In our 2023 end-of-year update, we warned of geopolitical risk remaining a global disruptor. As we write 2024’s update, we still see geopolitical stress as the main headwind facing global markets in 2025, including real estate.
Trump’s approach to tariffs, the Russia-Ukraine war, conflicts in the Middle East and European political volatility will continue to weigh on the mind of all investors. Deglobalisation is no longer a predicted trend but a harsh certainty, and just as globalisation proved deflationary, we expect its reversal to prove inflationary.
Government deficits and extensive national debt levels are also causing concern and could lead to unexpected shocks to markets. These factors have serious implications for monetary policy globally, as central banks weigh up the choice between fighting rising prices and supporting flagging economies.
That said, inflationary levels are much lower now than in 2022/23 and major central banks have started to cut rates. However, we should accept that inflation is likely to display volatility, with higher levels than we became accustomed to in the post-GFC era of quantitative easing. The same is therefore true with interest rates.
While this has major implications for the cost of capital, it is fair to say that certain real estate sectors should benefit by offering inflation protection and value growth. We see our preferred sectors – UK Living & Storage – as offering the best risk-adjusted opportunities.

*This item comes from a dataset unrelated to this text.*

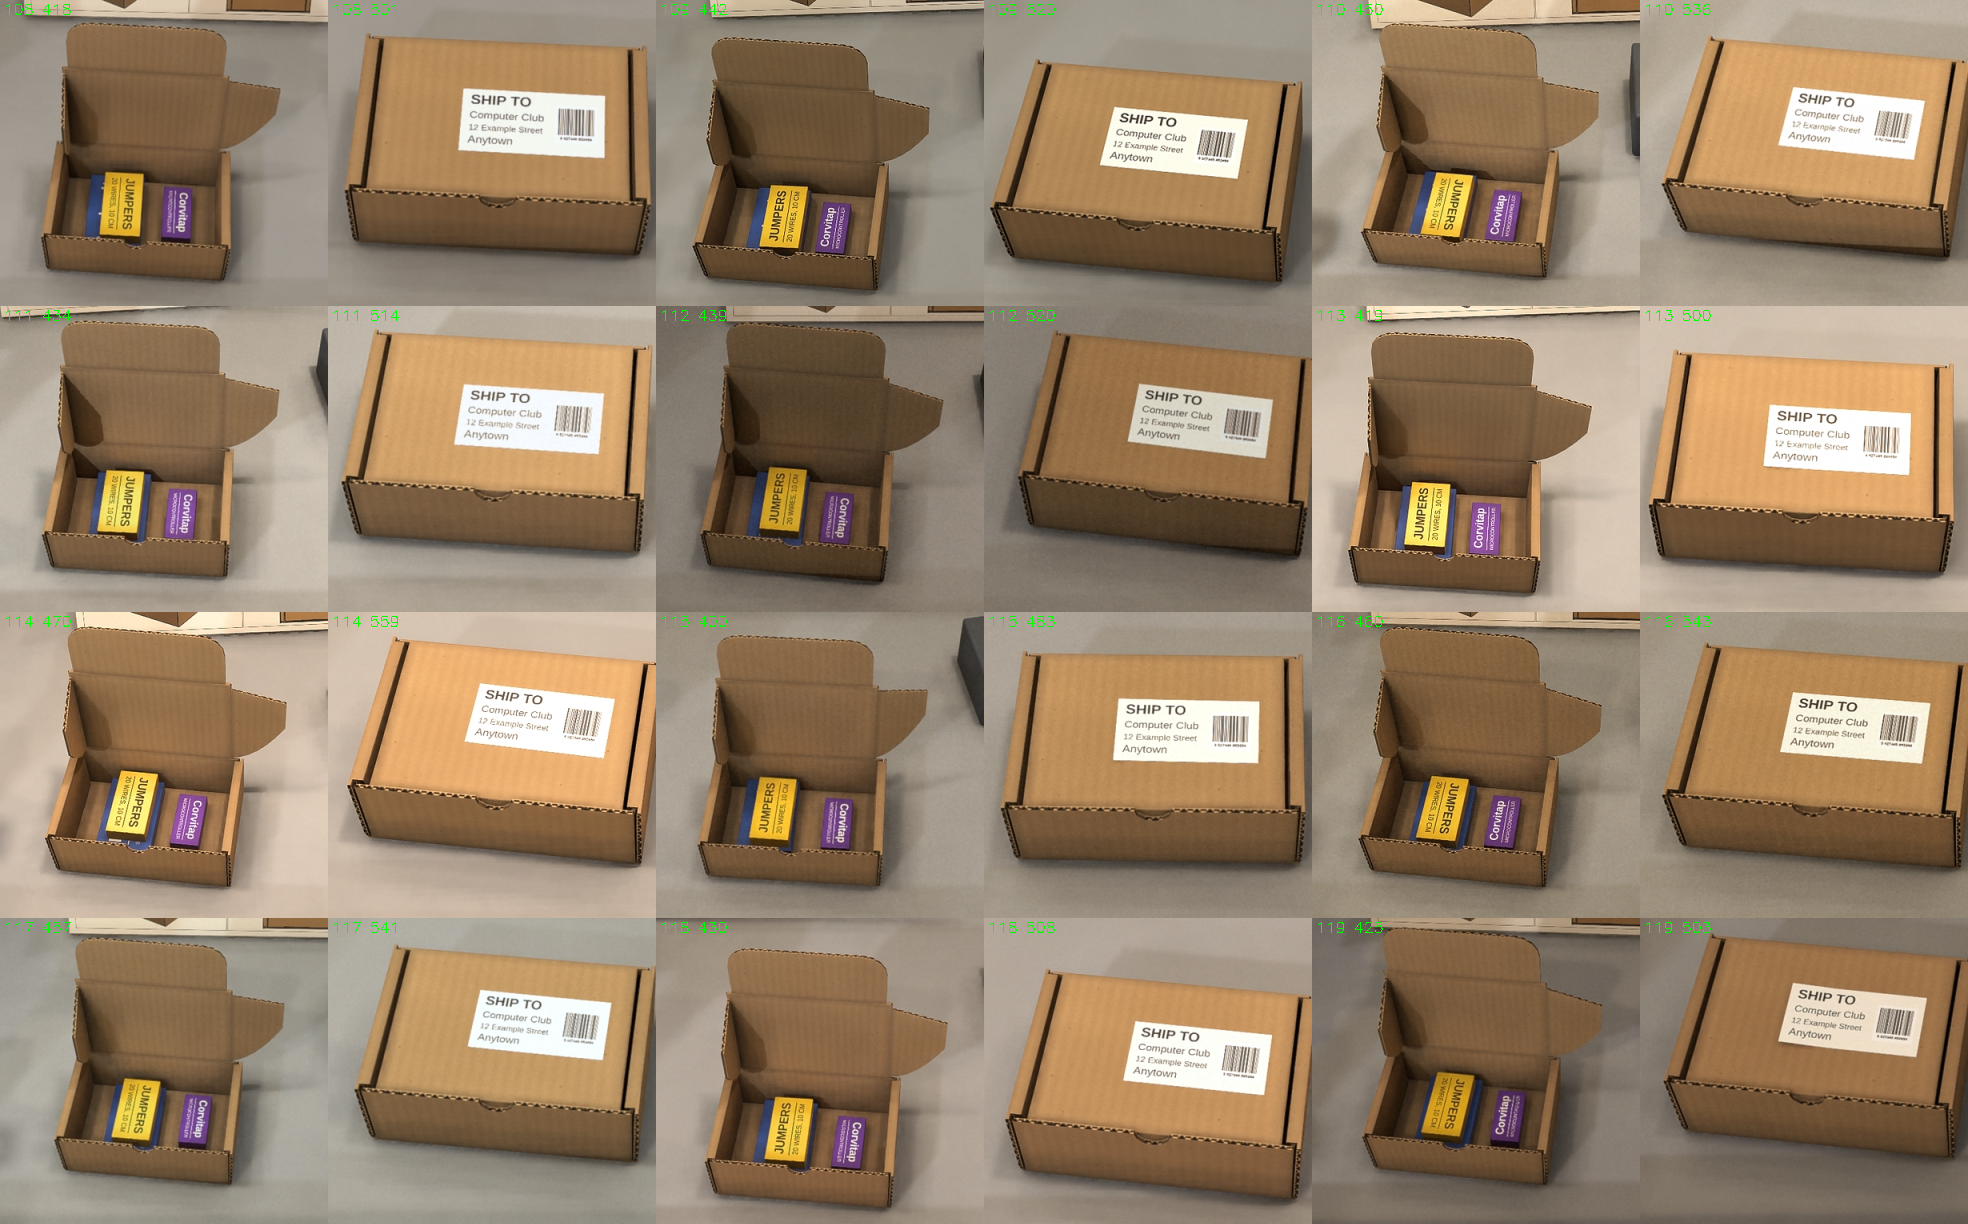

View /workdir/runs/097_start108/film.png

A lack of clarity will lead many investors to sit on the sidelines, reducing competition for investment opportunities. As such, for experienced investors with capital available to deploy, the window to invest continues.
After 29 years as a value-add private equity real estate investment manager, we have faced many economic and real estate cycles and taken advantage of disruption and emerging sectors, so the future continues to hold exciting opportunity for the Moorfield team and its partners.
No doubt 2025 will continue to deliver us all a myriad of challenges – but we are confident that Moorfield will ‘thrive in 25’… and beyond.